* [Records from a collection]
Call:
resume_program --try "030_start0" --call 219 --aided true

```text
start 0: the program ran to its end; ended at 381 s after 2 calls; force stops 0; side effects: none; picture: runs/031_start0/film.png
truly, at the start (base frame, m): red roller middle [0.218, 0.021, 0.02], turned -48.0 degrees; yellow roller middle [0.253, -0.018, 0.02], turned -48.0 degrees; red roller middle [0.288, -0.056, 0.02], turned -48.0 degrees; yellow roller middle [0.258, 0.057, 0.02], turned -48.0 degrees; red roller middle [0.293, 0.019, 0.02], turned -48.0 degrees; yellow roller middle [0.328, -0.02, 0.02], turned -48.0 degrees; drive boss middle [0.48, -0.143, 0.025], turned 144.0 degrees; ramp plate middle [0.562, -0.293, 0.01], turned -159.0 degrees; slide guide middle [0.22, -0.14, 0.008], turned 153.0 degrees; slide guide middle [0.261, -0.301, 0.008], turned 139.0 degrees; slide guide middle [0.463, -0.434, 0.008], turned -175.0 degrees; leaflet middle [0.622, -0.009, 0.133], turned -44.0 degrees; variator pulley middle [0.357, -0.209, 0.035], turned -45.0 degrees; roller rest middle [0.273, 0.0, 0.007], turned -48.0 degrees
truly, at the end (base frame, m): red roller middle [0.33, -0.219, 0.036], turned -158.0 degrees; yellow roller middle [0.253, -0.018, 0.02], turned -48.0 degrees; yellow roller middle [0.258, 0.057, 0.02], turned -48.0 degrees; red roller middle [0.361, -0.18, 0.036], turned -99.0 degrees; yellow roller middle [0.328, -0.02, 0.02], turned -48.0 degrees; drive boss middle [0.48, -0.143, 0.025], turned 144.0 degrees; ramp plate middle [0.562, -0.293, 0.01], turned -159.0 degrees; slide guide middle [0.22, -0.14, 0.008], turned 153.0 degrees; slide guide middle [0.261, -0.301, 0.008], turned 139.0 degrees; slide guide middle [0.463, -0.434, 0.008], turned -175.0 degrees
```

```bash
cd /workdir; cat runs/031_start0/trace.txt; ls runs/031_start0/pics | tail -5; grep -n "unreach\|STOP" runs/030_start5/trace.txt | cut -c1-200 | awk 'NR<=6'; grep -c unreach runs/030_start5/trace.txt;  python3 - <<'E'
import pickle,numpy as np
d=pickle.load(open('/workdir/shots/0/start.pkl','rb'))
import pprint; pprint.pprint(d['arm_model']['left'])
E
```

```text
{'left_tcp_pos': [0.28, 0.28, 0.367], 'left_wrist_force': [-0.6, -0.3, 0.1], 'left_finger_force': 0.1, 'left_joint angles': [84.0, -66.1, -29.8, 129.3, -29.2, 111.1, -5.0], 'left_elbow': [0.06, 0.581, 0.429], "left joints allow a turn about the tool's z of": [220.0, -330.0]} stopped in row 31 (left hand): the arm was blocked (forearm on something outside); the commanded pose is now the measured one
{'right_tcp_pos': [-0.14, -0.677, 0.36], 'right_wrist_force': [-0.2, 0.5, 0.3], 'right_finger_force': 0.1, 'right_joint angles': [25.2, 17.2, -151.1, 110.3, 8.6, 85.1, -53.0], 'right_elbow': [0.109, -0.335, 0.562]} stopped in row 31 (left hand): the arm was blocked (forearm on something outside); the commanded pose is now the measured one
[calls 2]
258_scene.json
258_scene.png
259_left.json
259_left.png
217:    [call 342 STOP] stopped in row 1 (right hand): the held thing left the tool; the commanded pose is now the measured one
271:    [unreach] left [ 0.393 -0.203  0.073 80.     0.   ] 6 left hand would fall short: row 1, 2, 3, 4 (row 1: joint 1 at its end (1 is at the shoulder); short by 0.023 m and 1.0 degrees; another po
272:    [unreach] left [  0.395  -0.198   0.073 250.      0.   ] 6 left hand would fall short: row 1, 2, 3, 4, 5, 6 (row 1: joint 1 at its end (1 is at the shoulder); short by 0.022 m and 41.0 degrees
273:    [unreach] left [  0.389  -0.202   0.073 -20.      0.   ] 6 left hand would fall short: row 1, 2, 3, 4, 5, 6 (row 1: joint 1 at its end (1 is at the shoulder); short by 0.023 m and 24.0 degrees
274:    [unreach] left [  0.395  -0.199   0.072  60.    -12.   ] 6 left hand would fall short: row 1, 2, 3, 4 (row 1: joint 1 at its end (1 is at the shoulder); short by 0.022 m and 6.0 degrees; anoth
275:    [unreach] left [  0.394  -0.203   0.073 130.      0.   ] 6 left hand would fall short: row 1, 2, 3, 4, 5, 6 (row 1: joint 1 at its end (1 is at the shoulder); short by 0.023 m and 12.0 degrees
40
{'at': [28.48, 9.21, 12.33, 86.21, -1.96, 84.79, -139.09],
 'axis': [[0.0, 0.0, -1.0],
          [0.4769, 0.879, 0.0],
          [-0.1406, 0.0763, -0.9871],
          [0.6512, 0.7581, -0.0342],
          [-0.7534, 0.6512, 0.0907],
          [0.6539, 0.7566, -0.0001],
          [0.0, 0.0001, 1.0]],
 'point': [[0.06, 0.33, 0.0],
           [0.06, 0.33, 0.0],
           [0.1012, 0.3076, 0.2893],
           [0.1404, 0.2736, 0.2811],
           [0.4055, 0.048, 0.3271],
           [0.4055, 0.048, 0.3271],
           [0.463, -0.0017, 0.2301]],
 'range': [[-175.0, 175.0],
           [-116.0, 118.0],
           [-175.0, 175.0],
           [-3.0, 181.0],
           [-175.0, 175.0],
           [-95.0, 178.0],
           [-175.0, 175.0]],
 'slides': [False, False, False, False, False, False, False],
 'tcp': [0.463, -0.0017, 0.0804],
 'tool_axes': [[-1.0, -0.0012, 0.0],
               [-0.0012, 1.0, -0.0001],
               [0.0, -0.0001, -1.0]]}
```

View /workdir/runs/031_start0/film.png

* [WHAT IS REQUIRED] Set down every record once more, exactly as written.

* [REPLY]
Call:
resume_program --try "030_start0" --call 219 --aided true

```text
start 0: the program ran to its end; ended at 381 s after 2 calls; force stops 0; side effects: none; picture: runs/031_start0/film.png
truly, at the start (base frame, m): red roller middle [0.218, 0.021, 0.02], turned -48.0 degrees; yellow roller middle [0.253, -0.018, 0.02], turned -48.0 degrees; red roller middle [0.288, -0.056, 0.02], turned -48.0 degrees; yellow roller middle [0.258, 0.057, 0.02], turned -48.0 degrees; red roller middle [0.293, 0.019, 0.02], turned -48.0 degrees; yellow roller middle [0.328, -0.02, 0.02], turned -48.0 degrees; drive boss middle [0.48, -0.143, 0.025], turned 144.0 degrees; ramp plate middle [0.562, -0.293, 0.01], turned -159.0 degrees; slide guide middle [0.22, -0.14, 0.008], turned 153.0 degrees; slide guide middle [0.261, -0.301, 0.008], turned 139.0 degrees; slide guide middle [0.463, -0.434, 0.008], turned -175.0 degrees; leaflet middle [0.622, -0.009, 0.133], turned -44.0 degrees; variator pulley middle [0.357, -0.209, 0.035], turned -45.0 degrees; roller rest middle [0.273, 0.0, 0.007], turned -48.0 degrees
truly, at the end (base frame, m): red roller middle [0.33, -0.219, 0.036], turned -158.0 degrees; yellow roller middle [0.253, -0.018, 0.02], turned -48.0 degrees; yellow roller middle [0.258, 0.057, 0.02], turned -48.0 degrees; red roller middle [0.361, -0.18, 0.036], turned -99.0 degrees; yellow roller middle [0.328, -0.02, 0.02], turned -48.0 degrees; drive boss middle [0.48, -0.143, 0.025], turned 144.0 degrees; ramp plate middle [0.562, -0.293, 0.01], turned -159.0 degrees; slide guide middle [0.22, -0.14, 0.008], turned 153.0 degrees; slide guide middle [0.261, -0.301, 0.008], turned 139.0 degrees; slide guide middle [0.463, -0.434, 0.008], turned -175.0 degrees
```

```bash
cd /workdir; cat runs/031_start0/trace.txt; ls runs/031_start0/pics | tail -5; grep -n "unreach\|STOP" runs/030_start5/trace.txt | cut -c1-200 | awk 'NR<=6'; grep -c unreach runs/030_start5/trace.txt;  python3 - <<'E'
import pickle,numpy as np
d=pickle.load(open('/workdir/shots/0/start.pkl','rb'))
import pprint; pprint.pprint(d['arm_model']['left'])
E
```

```text
{'left_tcp_pos': [0.28, 0.28, 0.367], 'left_wrist_force': [-0.6, -0.3, 0.1], 'left_finger_force': 0.1, 'left_joint angles': [84.0, -66.1, -29.8, 129.3, -29.2, 111.1, -5.0], 'left_elbow': [0.06, 0.581, 0.429], "left joints allow a turn about the tool's z of": [220.0, -330.0]} stopped in row 31 (left hand): the arm was blocked (forearm on something outside); the commanded pose is now the measured one
{'right_tcp_pos': [-0.14, -0.677, 0.36], 'right_wrist_force': [-0.2, 0.5, 0.3], 'right_finger_force': 0.1, 'right_joint angles': [25.2, 17.2, -151.1, 110.3, 8.6, 85.1, -53.0], 'right_elbow': [0.109, -0.335, 0.562]} stopped in row 31 (left hand): the arm was blocked (forearm on something outside); the commanded pose is now the measured one
[calls 2]
258_scene.json
258_scene.png
259_left.json
259_left.png
217:    [call 342 STOP] stopped in row 1 (right hand): the held thing left the tool; the commanded pose is now the measured one
271:    [unreach] left [ 0.393 -0.203  0.073 80.     0.   ] 6 left hand would fall short: row 1, 2, 3, 4 (row 1: joint 1 at its end (1 is at the shoulder); short by 0.023 m and 1.0 degrees; another po
272:    [unreach] left [  0.395  -0.198   0.073 250.      0.   ] 6 left hand would fall short: row 1, 2, 3, 4, 5, 6 (row 1: joint 1 at its end (1 is at the shoulder); short by 0.022 m and 41.0 degrees
273:    [unreach] left [  0.389  -0.202   0.073 -20.      0.   ] 6 left hand would fall short: row 1, 2, 3, 4, 5, 6 (row 1: joint 1 at its end (1 is at the shoulder); short by 0.023 m and 24.0 degrees
274:    [unreach] left [  0.395  -0.199   0.072  60.    -12.   ] 6 left hand would fall short: row 1, 2, 3, 4 (row 1: joint 1 at its end (1 is at the shoulder); short by 0.022 m and 6.0 degrees; anoth
275:    [unreach] left [  0.394  -0.203   0.073 130.      0.   ] 6 left hand would fall short: row 1, 2, 3, 4, 5, 6 (row 1: joint 1 at its end (1 is at the shoulder); short by 0.023 m and 12.0 degrees
40
{'at': [28.48, 9.21, 12.33, 86.21, -1.96, 84.79, -139.09],
 'axis': [[0.0, 0.0, -1.0],
          [0.4769, 0.879, 0.0],
          [-0.1406, 0.0763, -0.9871],
          [0.6512, 0.7581, -0.0342],
          [-0.7534, 0.6512, 0.0907],
          [0.6539, 0.7566, -0.0001],
          [0.0, 0.0001, 1.0]],
 'point': [[0.06, 0.33, 0.0],
           [0.06, 0.33, 0.0],
           [0.1012, 0.3076, 0.2893],
           [0.1404, 0.2736, 0.2811],
           [0.4055, 0.048, 0.3271],
           [0.4055, 0.048, 0.3271],
           [0.463, -0.0017, 0.2301]],
 'range': [[-175.0, 175.0],
           [-116.0, 118.0],
           [-175.0, 175.0],
           [-3.0, 181.0],
           [-175.0, 175.0],
           [-95.0, 178.0],
           [-175.0, 175.0]],
 'slides': [False, False, False, False, False, False, False],
 'tcp': [0.463, -0.0017, 0.0804],
 'tool_axes': [[-1.0, -0.0012, 0.0],
               [-0.0012, 1.0, -0.0001],
               [0.0, -0.0001, -1.0]]}
```

View /workdir/runs/031_start0/film.png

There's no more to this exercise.